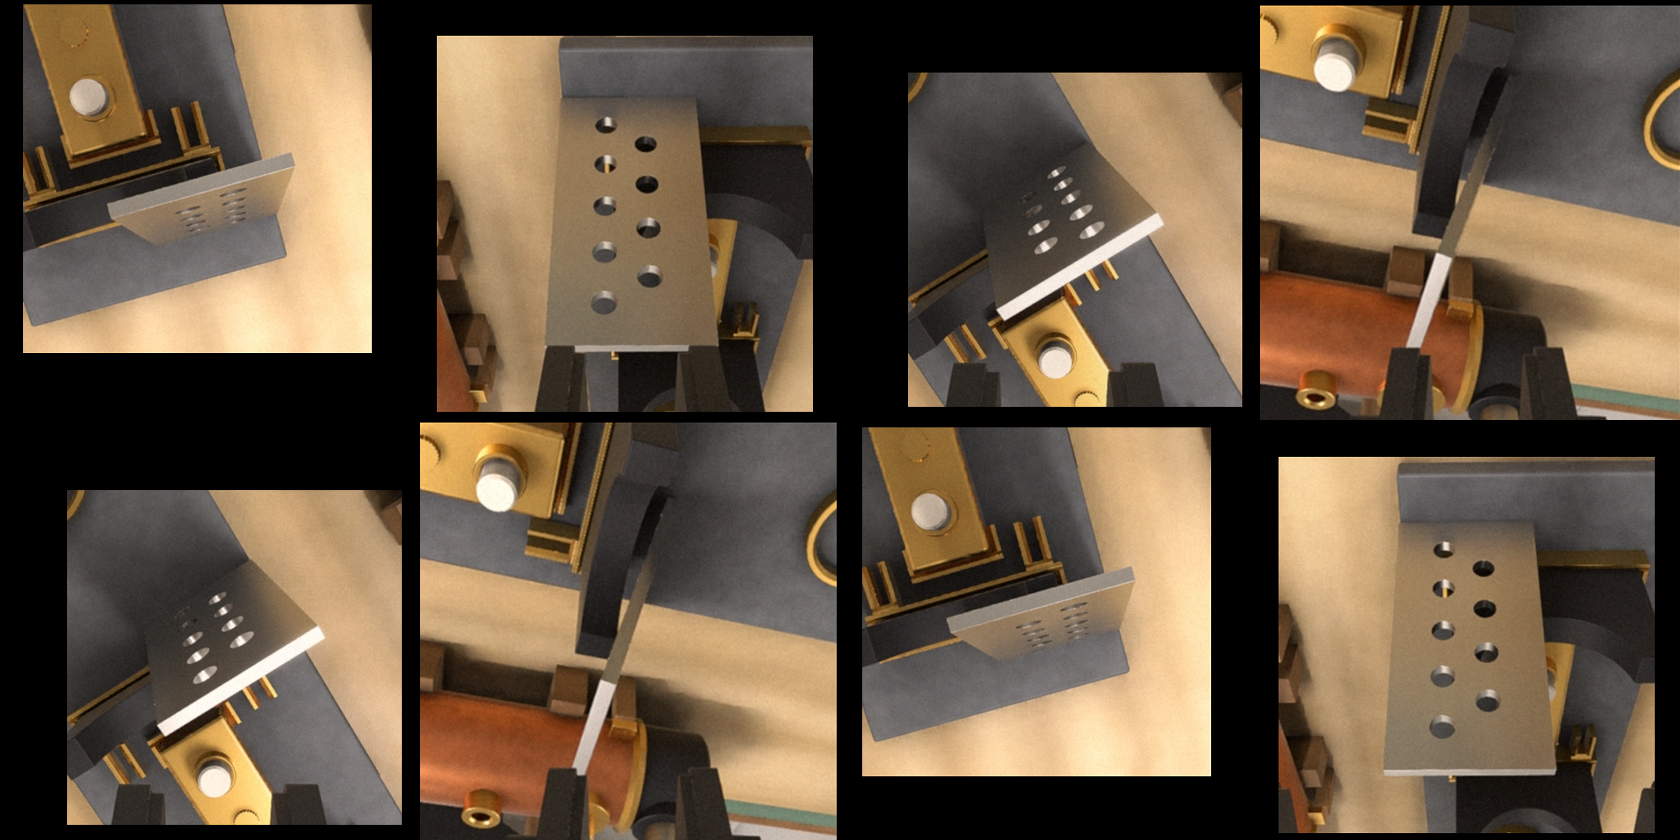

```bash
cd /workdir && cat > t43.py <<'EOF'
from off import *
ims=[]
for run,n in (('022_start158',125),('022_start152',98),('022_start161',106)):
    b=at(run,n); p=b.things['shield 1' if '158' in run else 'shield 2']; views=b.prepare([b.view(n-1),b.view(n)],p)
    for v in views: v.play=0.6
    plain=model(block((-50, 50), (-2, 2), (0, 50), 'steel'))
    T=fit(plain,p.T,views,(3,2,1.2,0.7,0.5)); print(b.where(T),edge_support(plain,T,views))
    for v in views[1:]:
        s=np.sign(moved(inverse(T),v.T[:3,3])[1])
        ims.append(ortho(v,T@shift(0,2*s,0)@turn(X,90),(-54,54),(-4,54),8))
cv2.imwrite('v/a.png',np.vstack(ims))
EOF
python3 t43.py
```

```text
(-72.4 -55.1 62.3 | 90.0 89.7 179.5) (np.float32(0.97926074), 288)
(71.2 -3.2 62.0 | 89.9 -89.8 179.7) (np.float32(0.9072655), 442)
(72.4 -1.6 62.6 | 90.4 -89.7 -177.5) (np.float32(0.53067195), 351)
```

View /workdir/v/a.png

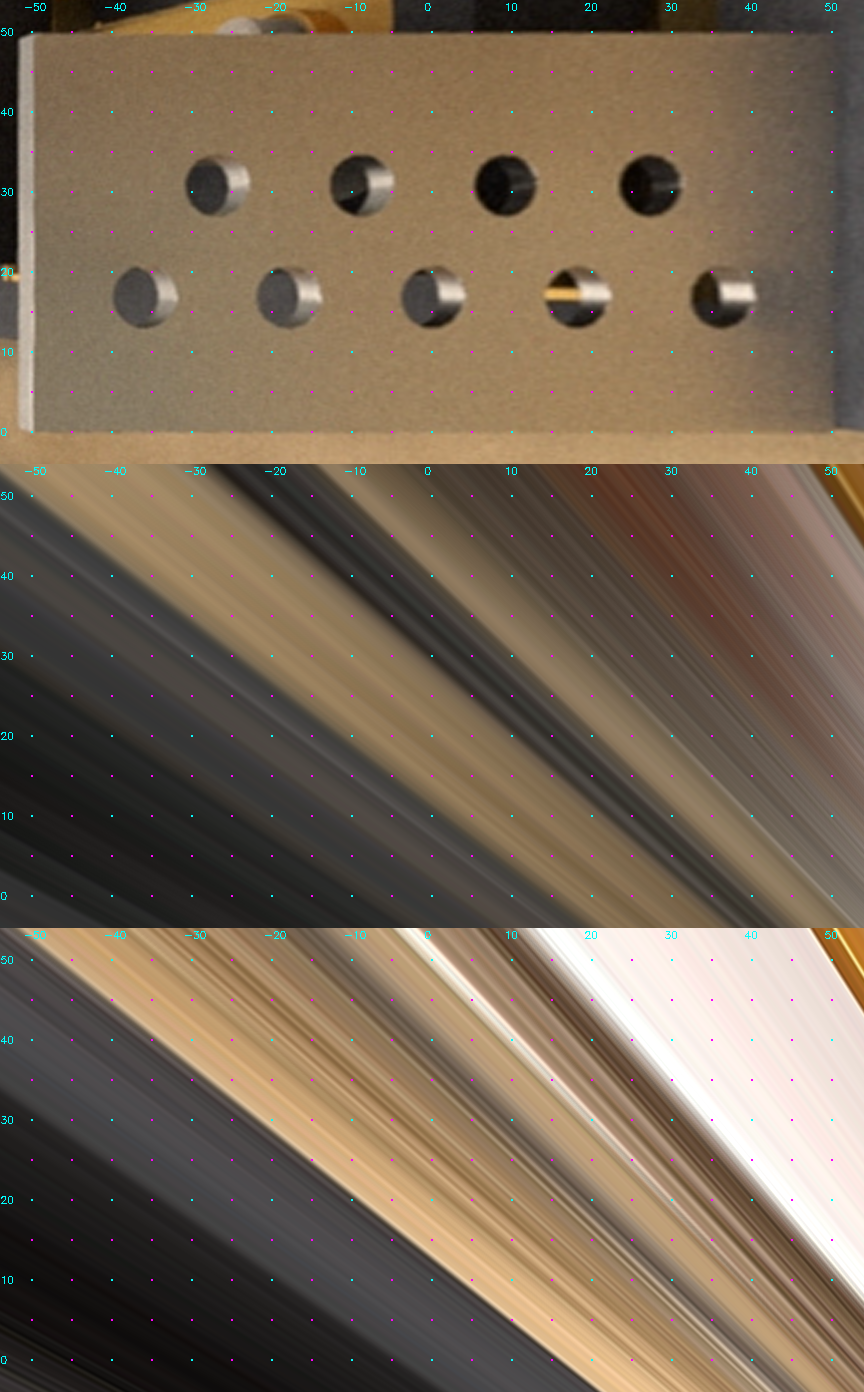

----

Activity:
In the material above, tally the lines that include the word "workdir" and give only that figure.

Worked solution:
2